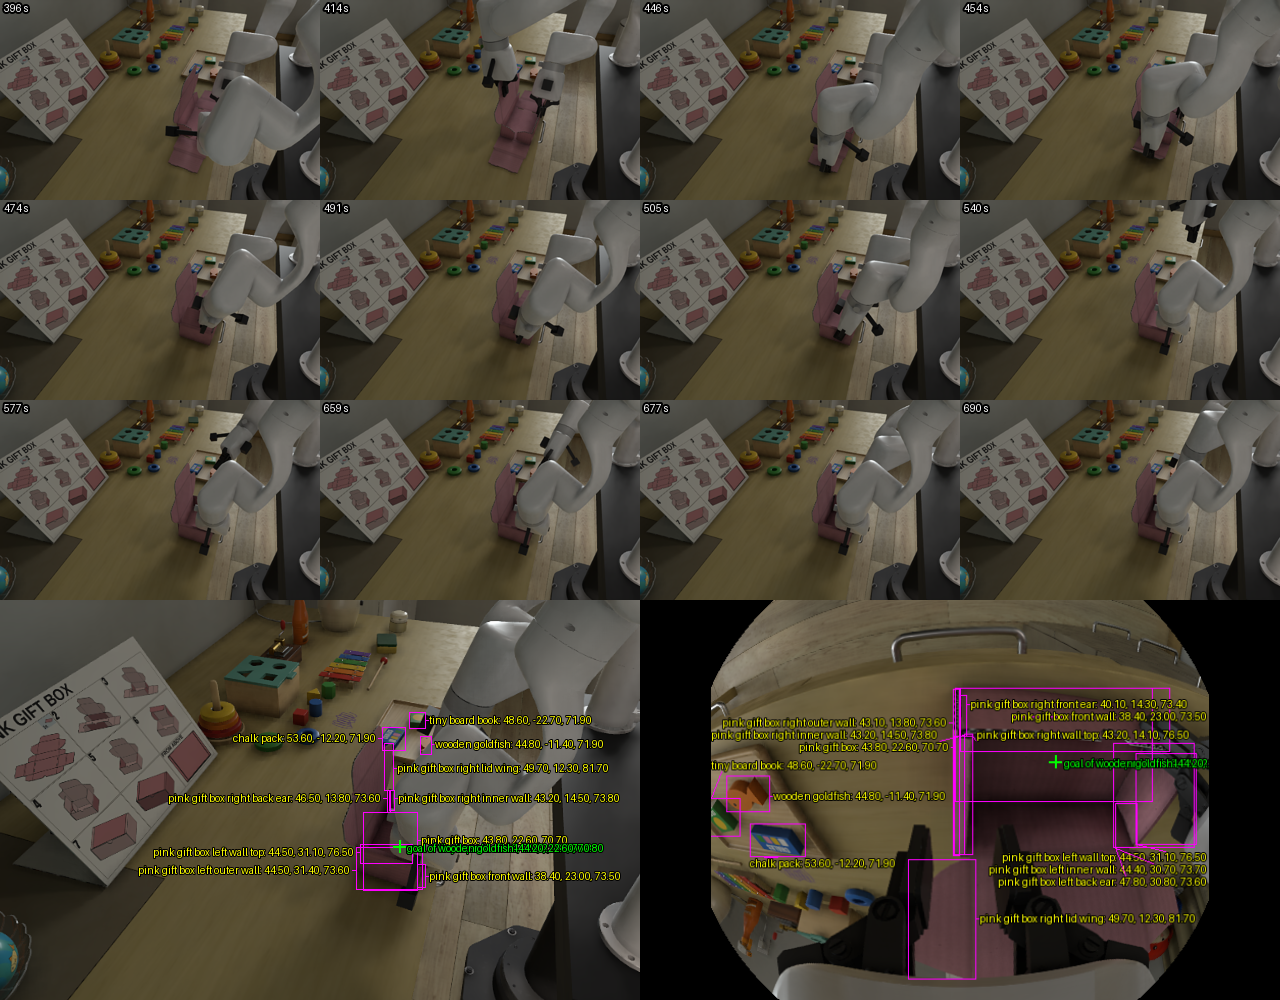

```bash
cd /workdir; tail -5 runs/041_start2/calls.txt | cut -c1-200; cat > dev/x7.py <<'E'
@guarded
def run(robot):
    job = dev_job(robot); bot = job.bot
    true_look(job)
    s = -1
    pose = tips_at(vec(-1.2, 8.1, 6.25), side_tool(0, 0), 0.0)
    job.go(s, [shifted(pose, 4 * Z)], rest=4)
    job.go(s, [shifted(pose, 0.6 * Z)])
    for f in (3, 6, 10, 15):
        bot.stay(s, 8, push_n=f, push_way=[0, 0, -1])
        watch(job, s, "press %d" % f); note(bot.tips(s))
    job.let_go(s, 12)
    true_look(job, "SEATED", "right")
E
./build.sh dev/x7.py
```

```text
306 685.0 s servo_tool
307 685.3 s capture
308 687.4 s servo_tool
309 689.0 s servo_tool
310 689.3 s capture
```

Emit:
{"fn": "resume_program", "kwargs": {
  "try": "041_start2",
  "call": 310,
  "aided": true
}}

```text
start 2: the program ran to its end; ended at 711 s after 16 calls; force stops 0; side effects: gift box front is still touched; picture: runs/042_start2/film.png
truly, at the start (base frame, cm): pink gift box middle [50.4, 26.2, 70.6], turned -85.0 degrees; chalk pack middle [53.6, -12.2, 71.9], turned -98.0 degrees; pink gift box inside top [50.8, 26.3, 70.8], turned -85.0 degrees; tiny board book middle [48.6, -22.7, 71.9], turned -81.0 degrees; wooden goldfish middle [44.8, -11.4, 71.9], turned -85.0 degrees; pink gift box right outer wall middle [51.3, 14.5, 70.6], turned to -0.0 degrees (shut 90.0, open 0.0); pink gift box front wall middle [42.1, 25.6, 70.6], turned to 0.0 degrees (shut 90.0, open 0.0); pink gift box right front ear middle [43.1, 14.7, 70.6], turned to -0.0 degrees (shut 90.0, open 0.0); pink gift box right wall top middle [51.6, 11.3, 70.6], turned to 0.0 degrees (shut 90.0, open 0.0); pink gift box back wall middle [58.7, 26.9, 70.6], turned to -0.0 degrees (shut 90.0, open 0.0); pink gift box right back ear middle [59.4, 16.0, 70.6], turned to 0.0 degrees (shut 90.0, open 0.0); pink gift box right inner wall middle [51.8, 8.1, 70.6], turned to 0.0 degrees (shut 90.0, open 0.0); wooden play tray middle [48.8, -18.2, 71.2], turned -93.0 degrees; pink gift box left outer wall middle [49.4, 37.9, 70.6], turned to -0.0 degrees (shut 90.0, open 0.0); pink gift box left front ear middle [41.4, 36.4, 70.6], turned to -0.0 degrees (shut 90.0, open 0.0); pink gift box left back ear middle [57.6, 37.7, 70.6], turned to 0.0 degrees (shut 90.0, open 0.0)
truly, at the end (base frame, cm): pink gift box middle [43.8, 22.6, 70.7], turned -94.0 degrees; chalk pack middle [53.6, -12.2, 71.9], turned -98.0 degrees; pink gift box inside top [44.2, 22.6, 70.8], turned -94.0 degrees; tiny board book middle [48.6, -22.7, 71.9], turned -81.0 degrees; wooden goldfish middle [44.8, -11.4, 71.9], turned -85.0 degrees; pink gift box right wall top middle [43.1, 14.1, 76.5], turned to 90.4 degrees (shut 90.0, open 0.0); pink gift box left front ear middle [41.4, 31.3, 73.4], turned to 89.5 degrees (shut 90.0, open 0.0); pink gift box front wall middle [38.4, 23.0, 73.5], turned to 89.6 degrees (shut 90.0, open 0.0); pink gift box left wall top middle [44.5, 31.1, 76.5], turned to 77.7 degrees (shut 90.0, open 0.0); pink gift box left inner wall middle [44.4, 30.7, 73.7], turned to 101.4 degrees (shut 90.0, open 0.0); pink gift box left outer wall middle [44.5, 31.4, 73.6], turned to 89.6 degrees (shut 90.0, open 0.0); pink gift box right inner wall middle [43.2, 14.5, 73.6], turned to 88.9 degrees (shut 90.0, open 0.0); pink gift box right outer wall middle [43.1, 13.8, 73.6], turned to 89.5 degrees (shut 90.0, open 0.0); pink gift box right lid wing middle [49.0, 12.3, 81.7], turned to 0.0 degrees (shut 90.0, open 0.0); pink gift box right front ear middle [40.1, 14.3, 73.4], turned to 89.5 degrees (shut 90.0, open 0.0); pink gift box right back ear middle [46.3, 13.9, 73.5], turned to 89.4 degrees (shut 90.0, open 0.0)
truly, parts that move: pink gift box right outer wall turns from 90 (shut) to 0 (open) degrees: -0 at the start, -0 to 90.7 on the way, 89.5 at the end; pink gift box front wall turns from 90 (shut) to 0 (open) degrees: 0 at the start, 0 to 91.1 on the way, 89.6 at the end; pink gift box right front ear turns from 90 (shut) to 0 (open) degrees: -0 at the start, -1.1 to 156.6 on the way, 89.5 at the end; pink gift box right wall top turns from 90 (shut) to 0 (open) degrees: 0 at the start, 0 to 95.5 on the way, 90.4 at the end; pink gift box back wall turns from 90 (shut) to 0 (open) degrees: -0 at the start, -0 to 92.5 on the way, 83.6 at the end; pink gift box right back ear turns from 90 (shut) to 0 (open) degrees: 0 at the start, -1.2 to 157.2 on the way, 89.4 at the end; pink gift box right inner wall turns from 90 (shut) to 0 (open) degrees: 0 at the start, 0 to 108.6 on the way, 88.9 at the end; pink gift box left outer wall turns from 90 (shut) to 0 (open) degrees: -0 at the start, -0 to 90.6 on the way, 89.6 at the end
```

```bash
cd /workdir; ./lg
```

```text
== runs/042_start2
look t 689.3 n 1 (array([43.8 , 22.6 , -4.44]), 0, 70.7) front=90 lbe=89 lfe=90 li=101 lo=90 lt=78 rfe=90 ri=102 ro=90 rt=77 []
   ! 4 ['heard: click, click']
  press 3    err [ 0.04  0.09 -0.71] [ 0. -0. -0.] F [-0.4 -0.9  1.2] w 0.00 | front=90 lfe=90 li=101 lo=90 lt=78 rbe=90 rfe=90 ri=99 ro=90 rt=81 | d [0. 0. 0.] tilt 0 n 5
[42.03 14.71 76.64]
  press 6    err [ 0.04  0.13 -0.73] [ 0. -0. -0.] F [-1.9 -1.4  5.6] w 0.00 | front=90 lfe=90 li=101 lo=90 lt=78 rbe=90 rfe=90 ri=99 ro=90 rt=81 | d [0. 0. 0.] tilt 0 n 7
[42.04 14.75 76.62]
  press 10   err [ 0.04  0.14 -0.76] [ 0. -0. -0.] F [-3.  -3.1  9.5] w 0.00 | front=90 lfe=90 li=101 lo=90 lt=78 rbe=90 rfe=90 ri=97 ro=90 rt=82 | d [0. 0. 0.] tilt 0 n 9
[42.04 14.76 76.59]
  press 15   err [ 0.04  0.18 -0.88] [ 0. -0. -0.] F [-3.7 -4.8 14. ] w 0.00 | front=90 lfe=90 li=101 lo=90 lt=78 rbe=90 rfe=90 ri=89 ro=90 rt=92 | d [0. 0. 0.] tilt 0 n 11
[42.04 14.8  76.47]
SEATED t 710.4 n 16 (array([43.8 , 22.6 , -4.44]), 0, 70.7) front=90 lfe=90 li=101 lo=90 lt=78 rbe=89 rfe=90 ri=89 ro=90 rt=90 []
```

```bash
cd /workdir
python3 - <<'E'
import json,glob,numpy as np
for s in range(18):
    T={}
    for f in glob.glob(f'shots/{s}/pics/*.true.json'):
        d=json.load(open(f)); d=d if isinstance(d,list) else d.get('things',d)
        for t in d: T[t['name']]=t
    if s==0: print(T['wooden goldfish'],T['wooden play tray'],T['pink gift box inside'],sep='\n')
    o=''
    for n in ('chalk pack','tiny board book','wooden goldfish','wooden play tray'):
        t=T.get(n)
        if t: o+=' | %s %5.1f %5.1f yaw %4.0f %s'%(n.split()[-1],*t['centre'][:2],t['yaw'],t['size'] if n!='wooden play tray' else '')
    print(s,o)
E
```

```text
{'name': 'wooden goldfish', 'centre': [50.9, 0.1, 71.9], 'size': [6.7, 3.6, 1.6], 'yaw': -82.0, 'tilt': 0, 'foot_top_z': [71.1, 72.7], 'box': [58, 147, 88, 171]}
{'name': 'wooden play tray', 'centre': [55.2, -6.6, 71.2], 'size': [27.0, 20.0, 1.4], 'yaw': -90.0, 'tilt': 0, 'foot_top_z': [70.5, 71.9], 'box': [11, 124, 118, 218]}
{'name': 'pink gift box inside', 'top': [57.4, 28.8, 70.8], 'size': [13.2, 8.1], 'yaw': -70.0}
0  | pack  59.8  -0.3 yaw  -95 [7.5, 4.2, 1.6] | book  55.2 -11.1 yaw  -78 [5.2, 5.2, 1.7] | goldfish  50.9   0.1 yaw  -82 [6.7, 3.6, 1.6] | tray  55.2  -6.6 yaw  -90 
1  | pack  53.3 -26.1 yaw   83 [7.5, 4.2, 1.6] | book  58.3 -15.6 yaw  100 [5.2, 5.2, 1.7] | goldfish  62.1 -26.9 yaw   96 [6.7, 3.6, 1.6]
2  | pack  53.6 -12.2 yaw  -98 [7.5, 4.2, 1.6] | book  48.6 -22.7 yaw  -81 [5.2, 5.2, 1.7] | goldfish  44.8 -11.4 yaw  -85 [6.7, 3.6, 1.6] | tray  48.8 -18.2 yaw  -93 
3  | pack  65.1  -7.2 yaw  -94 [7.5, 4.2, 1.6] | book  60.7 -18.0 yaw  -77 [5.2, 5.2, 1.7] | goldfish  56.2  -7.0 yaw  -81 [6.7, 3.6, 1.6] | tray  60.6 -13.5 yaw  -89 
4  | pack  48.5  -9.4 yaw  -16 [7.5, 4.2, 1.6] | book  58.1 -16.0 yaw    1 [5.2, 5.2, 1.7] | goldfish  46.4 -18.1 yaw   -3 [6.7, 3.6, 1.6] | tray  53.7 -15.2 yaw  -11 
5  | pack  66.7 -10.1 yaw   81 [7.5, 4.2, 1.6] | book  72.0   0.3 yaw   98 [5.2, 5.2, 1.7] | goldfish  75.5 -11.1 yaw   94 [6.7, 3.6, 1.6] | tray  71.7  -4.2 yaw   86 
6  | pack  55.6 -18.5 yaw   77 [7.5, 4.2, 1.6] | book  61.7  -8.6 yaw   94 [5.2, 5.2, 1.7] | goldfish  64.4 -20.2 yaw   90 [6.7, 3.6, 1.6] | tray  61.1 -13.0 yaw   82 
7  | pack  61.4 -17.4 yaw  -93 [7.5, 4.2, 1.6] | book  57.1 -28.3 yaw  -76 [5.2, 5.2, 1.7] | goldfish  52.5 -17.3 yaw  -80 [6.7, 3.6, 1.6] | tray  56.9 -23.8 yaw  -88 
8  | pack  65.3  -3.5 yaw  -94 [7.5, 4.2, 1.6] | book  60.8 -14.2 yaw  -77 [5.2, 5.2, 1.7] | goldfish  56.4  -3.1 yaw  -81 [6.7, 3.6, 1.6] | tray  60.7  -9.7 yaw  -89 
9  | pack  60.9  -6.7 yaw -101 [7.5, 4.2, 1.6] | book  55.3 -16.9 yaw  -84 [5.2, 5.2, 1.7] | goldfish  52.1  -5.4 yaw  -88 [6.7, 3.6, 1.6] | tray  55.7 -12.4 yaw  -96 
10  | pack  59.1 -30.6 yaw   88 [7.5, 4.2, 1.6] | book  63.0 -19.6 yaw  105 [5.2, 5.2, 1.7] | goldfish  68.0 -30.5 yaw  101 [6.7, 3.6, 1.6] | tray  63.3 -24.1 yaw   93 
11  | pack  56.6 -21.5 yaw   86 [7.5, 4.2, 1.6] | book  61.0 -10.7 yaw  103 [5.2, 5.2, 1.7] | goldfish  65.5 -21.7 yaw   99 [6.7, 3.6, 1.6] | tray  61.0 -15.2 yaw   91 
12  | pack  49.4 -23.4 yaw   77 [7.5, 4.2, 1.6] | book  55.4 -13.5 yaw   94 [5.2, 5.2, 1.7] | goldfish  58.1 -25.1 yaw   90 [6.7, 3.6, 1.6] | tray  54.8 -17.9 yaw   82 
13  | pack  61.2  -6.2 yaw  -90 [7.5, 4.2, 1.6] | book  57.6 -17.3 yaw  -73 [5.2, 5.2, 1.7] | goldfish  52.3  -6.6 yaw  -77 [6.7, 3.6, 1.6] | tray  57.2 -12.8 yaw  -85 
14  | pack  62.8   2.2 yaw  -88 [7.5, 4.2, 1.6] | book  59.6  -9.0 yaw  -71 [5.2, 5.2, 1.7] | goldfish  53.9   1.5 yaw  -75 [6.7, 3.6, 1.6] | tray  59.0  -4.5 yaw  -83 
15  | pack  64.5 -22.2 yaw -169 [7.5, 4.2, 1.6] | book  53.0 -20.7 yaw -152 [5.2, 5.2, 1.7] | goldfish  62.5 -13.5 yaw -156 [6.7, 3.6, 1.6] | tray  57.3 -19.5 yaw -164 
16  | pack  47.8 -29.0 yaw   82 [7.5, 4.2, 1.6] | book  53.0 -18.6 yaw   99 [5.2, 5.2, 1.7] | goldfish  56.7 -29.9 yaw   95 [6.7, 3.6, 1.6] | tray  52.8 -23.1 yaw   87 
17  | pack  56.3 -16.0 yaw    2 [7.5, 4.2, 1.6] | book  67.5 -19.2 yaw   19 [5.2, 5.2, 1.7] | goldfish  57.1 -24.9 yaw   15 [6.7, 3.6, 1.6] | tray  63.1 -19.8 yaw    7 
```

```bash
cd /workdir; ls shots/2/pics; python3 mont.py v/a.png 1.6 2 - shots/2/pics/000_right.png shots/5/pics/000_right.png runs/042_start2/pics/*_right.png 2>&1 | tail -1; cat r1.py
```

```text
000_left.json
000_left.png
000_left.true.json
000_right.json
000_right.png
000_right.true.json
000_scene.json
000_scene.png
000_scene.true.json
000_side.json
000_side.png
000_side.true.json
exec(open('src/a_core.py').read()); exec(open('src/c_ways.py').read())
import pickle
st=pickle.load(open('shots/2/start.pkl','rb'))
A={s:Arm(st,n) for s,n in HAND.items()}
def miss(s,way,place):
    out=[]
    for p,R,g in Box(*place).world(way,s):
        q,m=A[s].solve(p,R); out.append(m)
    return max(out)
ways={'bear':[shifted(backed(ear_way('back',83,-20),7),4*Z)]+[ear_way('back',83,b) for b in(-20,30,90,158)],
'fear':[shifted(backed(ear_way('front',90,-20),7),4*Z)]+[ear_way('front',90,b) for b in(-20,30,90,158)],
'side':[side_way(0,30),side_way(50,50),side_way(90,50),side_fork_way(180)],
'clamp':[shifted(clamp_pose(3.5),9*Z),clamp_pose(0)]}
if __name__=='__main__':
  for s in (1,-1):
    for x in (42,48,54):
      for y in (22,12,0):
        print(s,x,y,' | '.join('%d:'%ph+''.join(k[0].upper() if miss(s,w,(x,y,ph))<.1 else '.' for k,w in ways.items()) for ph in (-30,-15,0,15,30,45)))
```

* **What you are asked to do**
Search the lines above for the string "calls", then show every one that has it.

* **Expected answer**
cd /workdir; tail -5 runs/041_start2/calls.txt | cut -c1-200; cat > dev/x7.py <<'E'
start 2: the program ran to its end; ended at 711 s after 16 calls; force stops 0; side effects: gift box front is still touched; picture: runs/042_start2/film.png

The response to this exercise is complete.